Segurança reforçada; consumidor relutante
Mais coisas mudaram no horizonte de Nova York após os ataques de extremistas com aviões de passageiros contra as torres gêmeas do World Trade Center. Os negócios em todo o país enfrentam uma nova realidade, pelo menos no curto prazo, de consumidores relutantes e viajantes temerosos, assim como o aumento das medidas de segurança e a maior demanda por equipamentos de comunicação de alta tecnologia.
Uma das primeiras coisas que as empresas norte-americanas terão de lidar será o problema dos consumidores que ficarem escondidos. ''Eu me sinto mal, você se sente mal, todo mundo se sente mal com o que aconteceu'', diz Sun Won Sohn, economista-chefe da Wells Fargo & Co. ''Não sentiremos que estamos indo às compras, ou ao cinema ou saindo em férias.''
A queda nos já reduzidos gastos com consumo, que representa aproximadamente dois terços da economia dos Estados Unidos, deverá traduzir-se numa recessão que durará pelo menos até a virada do ano, acredita Sohn. Os perdedores serão os varejistas, as companhias aéreas, os hotéis e os restaurantes não só de Nova York, mas talvez do mundo todo. ''Acho que um elemento crítico para reconquistar a confiança do consumidor será a velocidade com a qual o governo Bush superará isto - identificar os criminosos, puni-los e fazer tudo isto sem afetar o mercado de petróleo'', analisa.
As empresas atingidas pelos ataques superarão os bilhões de dólares no cálculo dos prejuízos.

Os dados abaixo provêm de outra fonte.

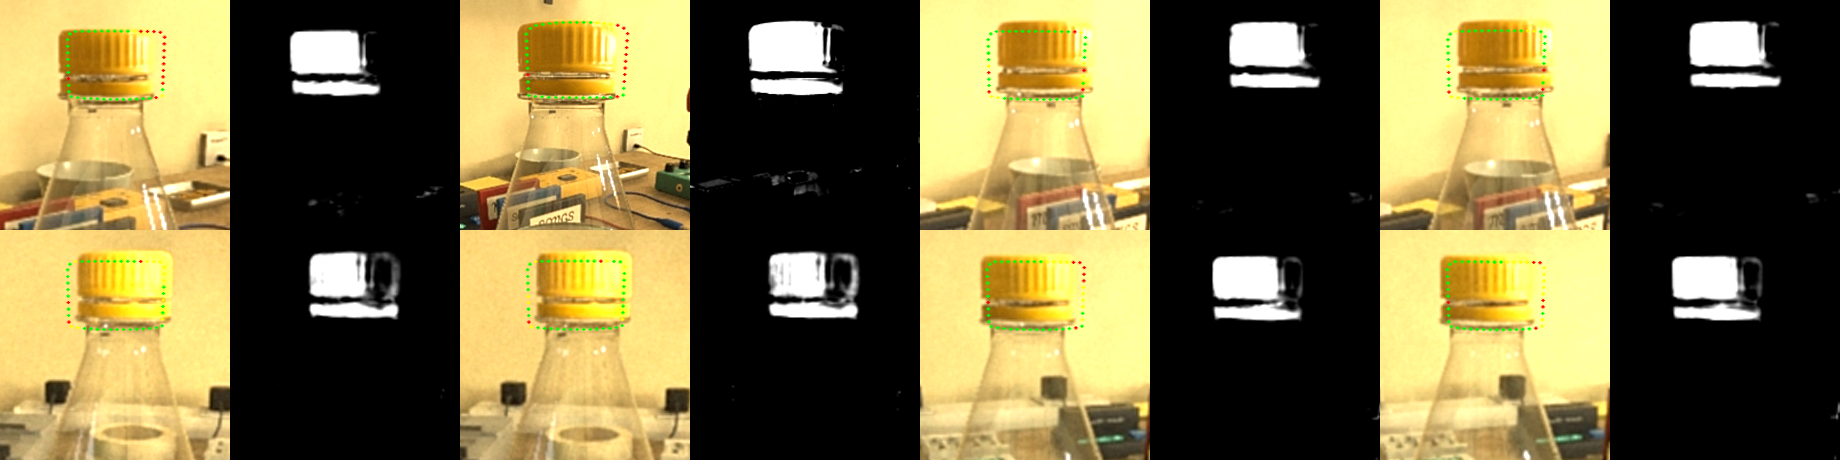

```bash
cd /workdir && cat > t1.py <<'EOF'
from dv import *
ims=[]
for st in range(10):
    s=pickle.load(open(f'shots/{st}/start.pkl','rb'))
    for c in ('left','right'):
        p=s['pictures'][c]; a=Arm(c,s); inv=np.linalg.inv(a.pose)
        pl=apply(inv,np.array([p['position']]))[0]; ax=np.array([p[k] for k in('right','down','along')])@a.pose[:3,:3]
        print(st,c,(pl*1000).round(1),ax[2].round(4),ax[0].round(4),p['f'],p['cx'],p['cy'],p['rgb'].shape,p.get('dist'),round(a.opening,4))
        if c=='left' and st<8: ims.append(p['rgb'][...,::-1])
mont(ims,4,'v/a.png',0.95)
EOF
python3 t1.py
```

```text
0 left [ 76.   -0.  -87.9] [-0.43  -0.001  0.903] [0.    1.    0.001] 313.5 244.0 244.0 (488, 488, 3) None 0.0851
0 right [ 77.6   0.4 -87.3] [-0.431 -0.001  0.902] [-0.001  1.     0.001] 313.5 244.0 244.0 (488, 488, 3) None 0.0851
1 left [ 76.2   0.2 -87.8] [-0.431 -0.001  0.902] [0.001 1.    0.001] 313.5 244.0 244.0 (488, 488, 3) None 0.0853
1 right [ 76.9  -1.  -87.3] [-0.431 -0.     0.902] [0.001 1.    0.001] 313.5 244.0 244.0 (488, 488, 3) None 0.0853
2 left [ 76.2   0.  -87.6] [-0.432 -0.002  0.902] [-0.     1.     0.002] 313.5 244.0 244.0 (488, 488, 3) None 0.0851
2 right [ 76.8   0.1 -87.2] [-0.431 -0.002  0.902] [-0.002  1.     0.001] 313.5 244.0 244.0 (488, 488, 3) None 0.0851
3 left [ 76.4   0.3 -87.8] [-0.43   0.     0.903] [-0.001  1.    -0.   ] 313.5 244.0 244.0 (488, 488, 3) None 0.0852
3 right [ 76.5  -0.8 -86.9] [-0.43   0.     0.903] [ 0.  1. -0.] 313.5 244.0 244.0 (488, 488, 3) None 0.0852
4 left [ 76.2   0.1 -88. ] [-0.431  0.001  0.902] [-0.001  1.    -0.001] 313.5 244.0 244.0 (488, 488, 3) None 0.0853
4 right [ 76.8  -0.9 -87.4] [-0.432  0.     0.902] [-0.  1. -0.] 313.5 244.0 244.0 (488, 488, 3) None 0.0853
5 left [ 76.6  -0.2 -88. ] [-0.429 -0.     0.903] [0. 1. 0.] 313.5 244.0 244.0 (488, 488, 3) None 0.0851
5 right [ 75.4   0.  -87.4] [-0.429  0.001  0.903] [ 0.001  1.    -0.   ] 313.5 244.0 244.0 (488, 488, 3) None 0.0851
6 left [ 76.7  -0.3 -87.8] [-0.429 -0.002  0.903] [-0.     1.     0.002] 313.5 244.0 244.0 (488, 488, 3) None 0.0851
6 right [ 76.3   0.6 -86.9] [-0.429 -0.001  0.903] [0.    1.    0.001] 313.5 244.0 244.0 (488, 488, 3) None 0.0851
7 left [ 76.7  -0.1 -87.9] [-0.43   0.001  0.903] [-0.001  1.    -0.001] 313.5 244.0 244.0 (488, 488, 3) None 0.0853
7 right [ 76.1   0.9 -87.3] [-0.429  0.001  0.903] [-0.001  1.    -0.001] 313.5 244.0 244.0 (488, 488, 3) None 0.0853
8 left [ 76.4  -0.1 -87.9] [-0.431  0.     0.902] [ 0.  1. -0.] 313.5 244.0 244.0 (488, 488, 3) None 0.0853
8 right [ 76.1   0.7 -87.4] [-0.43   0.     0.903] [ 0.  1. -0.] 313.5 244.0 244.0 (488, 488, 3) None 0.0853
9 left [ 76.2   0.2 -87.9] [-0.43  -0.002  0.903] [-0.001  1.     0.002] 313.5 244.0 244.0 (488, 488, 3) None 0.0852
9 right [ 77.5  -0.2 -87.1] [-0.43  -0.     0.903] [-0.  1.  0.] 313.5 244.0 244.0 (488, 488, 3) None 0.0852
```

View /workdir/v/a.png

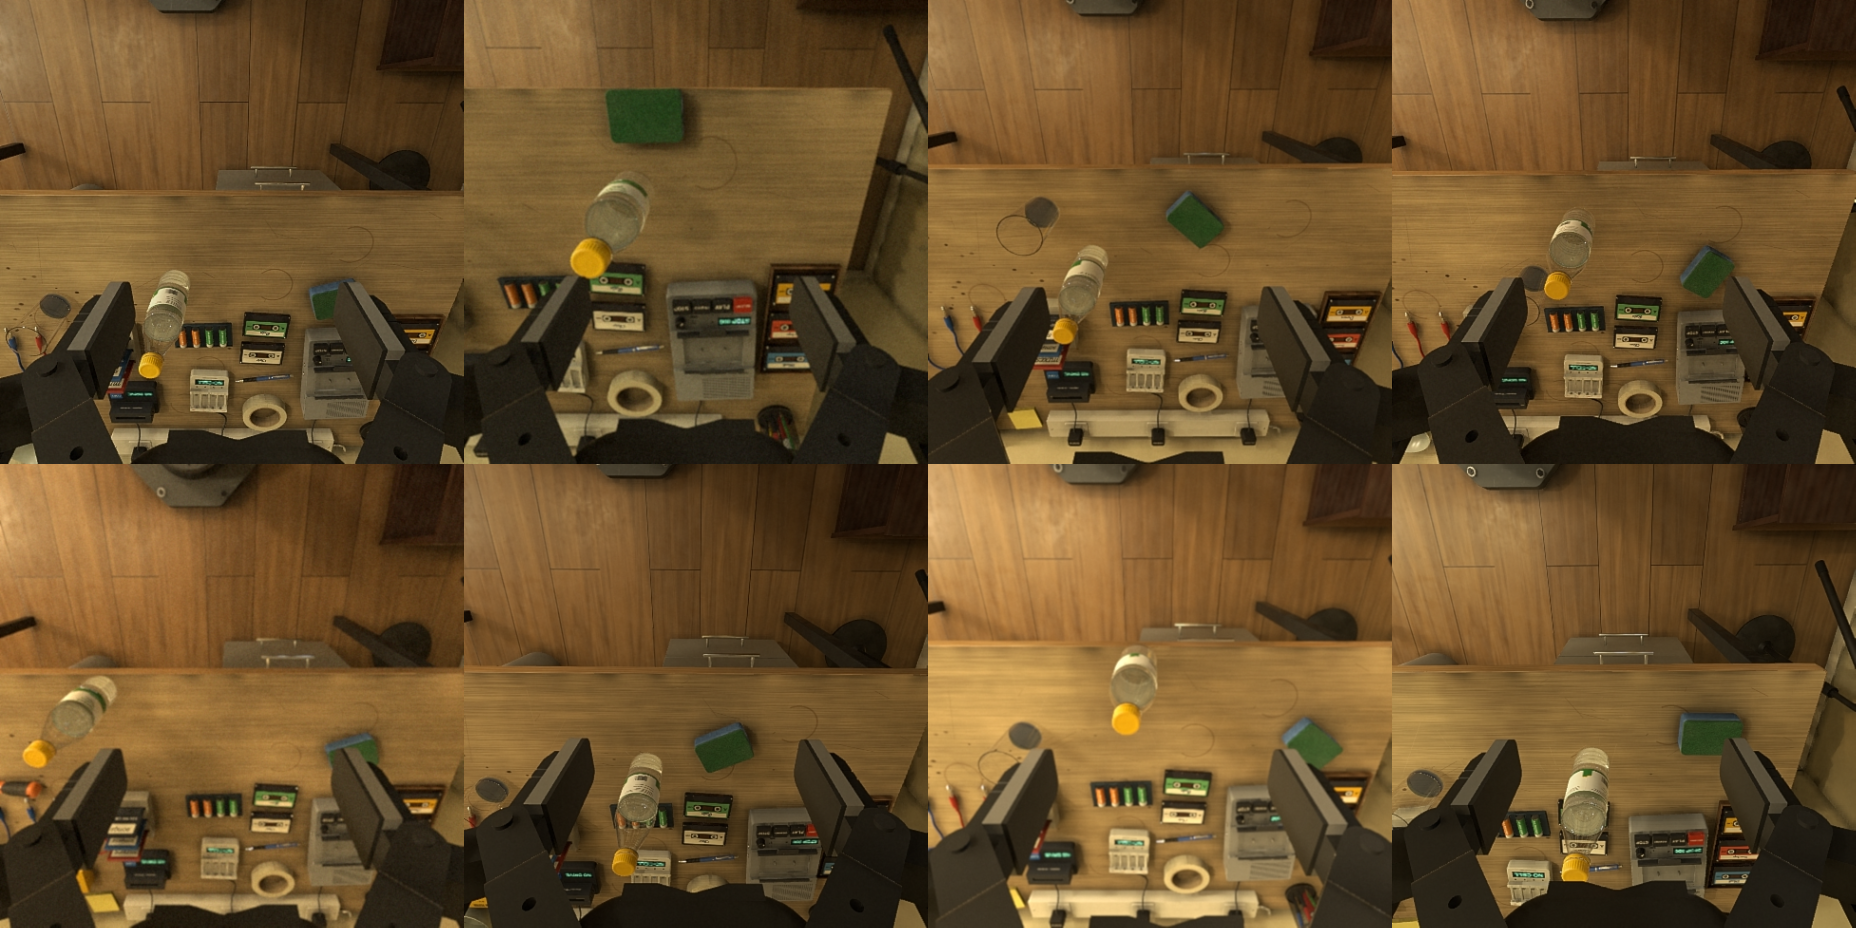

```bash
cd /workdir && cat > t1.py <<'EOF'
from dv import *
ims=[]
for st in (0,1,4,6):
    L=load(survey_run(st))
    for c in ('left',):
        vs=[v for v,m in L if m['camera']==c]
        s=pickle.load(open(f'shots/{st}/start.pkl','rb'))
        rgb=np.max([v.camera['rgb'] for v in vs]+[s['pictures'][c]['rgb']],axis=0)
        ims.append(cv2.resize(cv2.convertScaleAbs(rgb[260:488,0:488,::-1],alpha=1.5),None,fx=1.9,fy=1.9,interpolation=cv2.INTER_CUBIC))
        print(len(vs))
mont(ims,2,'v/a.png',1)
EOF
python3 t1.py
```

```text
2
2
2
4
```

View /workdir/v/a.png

Apesar de o governo já ter aprovado US$ 40 bilhões em ajuda e o Federal Reserve ter fornecido dinheiro para empréstimo ao sistema bancário, levará meses para que a maioria deles se recupere.
John Majors, um parceiro da Ernst & Young especializado em seguros, informou que muitas companhias já estão buscando ajuda com pedidos de indenização, desde danos à propriedade à compensação de funcionários e à cobertura por interrupção dos negócios.
Algumas empresas fecharam quase todas as portas, não deixando nada além da entrada principal disponível, contrataram mais seguranças e fazem checagens de documentos mais rígidas, comentou Majors. Isso está acontecendo em prédios corporativos, agências bancárias e até em centros comerciais. ''Claramente, a segurança aumentou. Isto é importante para acalmar as pessoas'', acredita. ''Minha opinião é a de que temos de ser cuidadosos agora, mas acredito que muitas medidas de segurança reforçada serão permanentes.''
Majors diz que os funcionários da Ernst & Young vêm fazendo mais videoconferências e resolvendo mais coisas por telefone com clientes em outras cidades. ''É uma reação à imprevisibilidade e à incerteza sobre quando sairão os vôos'', comenta Majors. ''Assim que as companhias aéreas se recuperarem e o mundo dos negócios - a vida em geral - ficar mais previsível, as coisas provavelmente melhorarão um pouco.''
Kathryn Harrigan, professora de liderança empresarial da Universidade de Colúmbia, diz que os ataques contra Nova York ensinaram mais lições sobre logística. ''Algumas empresas mantinham quase tudo o que possuíam dentro do World Trade Center e perderam tudo'', observou.